Director, Global Epidemiology IQVIA San Francisco, United States
Background: With the digitization of healthcare and the development of digital monitoring technologies, large volumes of data pertaining to the health and wellbeing of populations are being generated every day. Extracting rapid insights from raw data in an actionable manner can be challenging, and there is limited guidance on how to curate multiple sources of data in real-time to a standard suitable for research purposes.
Objectives: Provide a framework for the development of evidence hubs that process multiple raw data sources to yield robust analytical datasets and describe associated best practices to ensure that data are fit-for-purpose.
Methods: Our five-phase framework describes the evidence hub development process from its conception through generation and dissemination of insights, with the following steps. 1) Define the near-term research objectives for all stakeholders and conduct feasibility assessments to understand the data landscape. Alignment of the appropriate data and research needs ensures a fit-for-purpose evidence hub design. 2) Create a management plan that covers ingestion of data through to its harmonization, linkage, and transformation. 3) Apply data quality standards that provide transparency on data provenance. Ensure data linkage accuracy through real-time audits and query generation, to resolve discrepancies in the data. Continuous data quality assessment is important to ensure robust analytical datasets, whilst maintaining enough flexibility to respond to changing requirements, such as integration of additional data sources. 4) Generate insights and disseminate findings for real-time intervention. 5) Hold interdisciplinary discussions to interpret findings and gather feedback to incorporate into the next iteration of the evidence hub for continuous learning and improvement.

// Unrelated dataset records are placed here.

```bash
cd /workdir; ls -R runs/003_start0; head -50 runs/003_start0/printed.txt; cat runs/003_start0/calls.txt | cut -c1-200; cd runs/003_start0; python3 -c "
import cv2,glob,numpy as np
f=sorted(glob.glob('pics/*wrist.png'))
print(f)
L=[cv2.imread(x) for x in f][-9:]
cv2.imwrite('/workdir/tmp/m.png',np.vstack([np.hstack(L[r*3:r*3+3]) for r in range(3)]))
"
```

Results: This framework was put into practice in 6 case studies that cover a range of therapeutic areas from COVID-19 to injury epidemiology to orthopedics. Our framework has guided the integration of multiple data types, including genomic data, data from wearables and EHRs, monitoring >5,000 individuals with millions of data points. In the COVID-19 Active Research Experience (CARE) registry, validation of data collected directly from patients was enabled by linkage to medical claims and prescriptions datasets. The three COVID-19 evidence hubs successfully generated 6-7 publications each in the short span of 2 years.
Conclusions: Continual curation of new data from multiple sources can present an operational challenge for teams building an evidence hub. Our framework offers guidance that can enable the timely translation of data into evidence and implementable actions and ultimately make an impact on/upon public health.